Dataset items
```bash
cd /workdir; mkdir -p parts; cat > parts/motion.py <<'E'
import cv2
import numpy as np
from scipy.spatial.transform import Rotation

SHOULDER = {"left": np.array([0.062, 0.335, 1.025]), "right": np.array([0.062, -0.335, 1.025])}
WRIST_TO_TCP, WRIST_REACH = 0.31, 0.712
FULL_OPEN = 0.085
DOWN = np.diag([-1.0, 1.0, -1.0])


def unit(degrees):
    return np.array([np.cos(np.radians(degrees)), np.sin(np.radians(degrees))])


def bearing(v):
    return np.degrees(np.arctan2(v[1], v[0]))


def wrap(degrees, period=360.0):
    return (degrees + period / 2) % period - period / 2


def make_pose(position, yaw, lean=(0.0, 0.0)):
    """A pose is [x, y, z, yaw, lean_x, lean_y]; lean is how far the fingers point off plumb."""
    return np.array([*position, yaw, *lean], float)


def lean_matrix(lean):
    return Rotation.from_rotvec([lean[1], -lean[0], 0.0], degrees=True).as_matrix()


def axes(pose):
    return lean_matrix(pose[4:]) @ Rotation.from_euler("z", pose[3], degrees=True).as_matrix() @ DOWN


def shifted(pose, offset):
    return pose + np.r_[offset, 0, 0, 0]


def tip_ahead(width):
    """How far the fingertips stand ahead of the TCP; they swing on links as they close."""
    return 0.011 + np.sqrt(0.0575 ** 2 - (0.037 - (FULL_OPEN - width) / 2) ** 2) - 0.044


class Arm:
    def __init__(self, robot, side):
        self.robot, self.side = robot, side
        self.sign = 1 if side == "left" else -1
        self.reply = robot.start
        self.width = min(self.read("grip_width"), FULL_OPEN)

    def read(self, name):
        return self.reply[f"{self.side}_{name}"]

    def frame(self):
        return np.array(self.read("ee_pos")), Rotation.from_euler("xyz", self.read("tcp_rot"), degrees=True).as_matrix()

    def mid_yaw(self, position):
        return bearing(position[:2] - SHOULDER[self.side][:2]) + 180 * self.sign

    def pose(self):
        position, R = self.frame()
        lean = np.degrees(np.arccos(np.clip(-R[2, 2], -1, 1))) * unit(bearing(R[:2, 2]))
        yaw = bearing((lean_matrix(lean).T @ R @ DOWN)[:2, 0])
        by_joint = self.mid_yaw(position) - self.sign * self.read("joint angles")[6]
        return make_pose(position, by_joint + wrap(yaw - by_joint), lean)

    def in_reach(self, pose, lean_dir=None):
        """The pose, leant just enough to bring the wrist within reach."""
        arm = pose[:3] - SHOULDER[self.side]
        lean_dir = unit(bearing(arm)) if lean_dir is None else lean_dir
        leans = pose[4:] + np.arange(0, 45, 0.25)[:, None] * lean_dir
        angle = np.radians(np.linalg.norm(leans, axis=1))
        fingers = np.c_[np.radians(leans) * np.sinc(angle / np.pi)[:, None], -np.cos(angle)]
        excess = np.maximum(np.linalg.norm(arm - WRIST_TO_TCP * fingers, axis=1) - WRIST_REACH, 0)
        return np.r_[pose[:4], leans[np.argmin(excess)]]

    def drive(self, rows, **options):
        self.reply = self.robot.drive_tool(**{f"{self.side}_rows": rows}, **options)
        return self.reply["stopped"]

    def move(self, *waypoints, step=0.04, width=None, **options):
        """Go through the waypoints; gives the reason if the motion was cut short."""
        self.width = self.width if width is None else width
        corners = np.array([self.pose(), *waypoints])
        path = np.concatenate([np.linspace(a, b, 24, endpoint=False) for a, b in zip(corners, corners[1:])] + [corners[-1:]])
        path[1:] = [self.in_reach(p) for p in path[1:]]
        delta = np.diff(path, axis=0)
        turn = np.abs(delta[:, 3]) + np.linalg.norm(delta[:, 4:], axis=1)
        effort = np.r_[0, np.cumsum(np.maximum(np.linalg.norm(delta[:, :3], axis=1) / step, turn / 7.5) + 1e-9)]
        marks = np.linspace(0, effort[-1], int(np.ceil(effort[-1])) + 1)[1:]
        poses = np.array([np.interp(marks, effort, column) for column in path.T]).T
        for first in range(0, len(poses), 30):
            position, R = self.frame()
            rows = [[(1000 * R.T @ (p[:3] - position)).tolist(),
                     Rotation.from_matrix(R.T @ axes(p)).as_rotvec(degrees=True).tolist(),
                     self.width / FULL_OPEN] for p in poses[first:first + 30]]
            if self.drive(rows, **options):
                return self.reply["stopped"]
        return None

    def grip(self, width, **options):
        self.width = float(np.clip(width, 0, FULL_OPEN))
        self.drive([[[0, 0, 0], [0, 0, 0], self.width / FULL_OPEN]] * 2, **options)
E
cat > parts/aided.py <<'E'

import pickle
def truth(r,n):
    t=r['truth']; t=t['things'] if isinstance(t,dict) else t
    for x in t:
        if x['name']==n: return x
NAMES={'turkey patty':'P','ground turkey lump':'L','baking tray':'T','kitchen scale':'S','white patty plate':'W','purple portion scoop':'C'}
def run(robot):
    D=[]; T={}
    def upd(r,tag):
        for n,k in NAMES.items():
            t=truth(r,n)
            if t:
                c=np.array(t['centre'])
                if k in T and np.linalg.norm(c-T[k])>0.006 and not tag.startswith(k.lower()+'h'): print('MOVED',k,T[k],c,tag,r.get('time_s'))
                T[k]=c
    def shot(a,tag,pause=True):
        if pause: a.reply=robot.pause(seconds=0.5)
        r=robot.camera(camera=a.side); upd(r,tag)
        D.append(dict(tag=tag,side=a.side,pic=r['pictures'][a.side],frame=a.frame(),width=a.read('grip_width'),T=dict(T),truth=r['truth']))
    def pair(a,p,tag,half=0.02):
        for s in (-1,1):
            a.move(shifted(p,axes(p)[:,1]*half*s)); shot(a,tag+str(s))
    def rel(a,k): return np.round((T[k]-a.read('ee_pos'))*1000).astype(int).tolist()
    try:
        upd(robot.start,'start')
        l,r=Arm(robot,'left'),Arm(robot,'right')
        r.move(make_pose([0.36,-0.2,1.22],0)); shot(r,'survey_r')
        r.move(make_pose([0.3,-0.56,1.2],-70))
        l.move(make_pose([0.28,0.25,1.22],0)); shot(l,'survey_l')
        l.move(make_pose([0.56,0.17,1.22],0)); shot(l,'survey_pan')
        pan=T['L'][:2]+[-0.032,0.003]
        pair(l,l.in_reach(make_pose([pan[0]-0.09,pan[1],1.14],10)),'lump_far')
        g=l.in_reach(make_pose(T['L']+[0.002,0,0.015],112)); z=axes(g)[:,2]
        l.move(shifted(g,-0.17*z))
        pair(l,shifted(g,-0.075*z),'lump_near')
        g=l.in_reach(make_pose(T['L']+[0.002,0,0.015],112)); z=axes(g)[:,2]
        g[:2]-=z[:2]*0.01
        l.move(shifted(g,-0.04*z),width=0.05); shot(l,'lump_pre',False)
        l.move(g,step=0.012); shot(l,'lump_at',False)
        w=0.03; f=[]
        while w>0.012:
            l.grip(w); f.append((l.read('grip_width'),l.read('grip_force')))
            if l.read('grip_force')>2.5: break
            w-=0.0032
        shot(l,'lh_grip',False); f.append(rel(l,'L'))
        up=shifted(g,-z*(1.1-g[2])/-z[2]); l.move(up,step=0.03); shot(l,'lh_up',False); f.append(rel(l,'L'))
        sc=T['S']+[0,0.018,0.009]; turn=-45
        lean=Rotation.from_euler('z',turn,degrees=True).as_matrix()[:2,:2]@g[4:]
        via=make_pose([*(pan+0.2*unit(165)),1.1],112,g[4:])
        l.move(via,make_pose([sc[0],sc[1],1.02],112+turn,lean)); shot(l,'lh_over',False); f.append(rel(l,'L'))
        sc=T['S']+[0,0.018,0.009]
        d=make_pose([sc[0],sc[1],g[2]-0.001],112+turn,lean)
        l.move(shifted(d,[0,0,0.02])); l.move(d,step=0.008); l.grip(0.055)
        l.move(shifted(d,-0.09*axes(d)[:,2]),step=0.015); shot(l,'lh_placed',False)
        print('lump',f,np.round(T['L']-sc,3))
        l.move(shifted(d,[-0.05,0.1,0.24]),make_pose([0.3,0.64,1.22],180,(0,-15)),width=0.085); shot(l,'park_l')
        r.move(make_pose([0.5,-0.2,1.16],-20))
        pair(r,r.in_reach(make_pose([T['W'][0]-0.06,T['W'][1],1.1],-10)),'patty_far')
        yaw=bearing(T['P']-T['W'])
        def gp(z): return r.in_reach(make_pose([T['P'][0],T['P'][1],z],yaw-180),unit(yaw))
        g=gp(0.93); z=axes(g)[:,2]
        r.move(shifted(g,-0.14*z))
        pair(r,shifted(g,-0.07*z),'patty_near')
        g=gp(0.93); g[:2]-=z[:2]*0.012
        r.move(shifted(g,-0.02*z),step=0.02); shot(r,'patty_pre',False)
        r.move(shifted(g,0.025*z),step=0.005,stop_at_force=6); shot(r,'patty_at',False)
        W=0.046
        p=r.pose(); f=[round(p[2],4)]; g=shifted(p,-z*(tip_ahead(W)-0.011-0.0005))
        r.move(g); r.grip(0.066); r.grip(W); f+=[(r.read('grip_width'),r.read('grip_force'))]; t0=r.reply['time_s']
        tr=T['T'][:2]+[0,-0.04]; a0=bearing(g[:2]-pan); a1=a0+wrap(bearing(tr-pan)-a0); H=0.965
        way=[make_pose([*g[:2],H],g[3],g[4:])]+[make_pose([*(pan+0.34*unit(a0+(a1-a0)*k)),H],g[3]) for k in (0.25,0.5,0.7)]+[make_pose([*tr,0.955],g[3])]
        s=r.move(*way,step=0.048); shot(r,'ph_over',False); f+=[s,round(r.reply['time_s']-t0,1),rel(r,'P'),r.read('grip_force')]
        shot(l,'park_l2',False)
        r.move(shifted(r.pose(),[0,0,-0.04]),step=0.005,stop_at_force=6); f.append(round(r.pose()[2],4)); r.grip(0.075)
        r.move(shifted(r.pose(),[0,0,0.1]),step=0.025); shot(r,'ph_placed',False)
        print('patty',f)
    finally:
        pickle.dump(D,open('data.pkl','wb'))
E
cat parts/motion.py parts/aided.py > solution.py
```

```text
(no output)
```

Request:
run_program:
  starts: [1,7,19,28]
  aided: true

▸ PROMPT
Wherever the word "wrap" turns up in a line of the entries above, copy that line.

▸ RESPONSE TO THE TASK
def wrap(degrees, period=360.0):
        return make_pose(position, by_joint + wrap(yaw - by_joint), lean)
        tr=T['T'][:2]+[0,-0.04]; a0=bearing(g[:2]-pan); a1=a0+wrap(bearing(tr-pan)-a0); H=0.965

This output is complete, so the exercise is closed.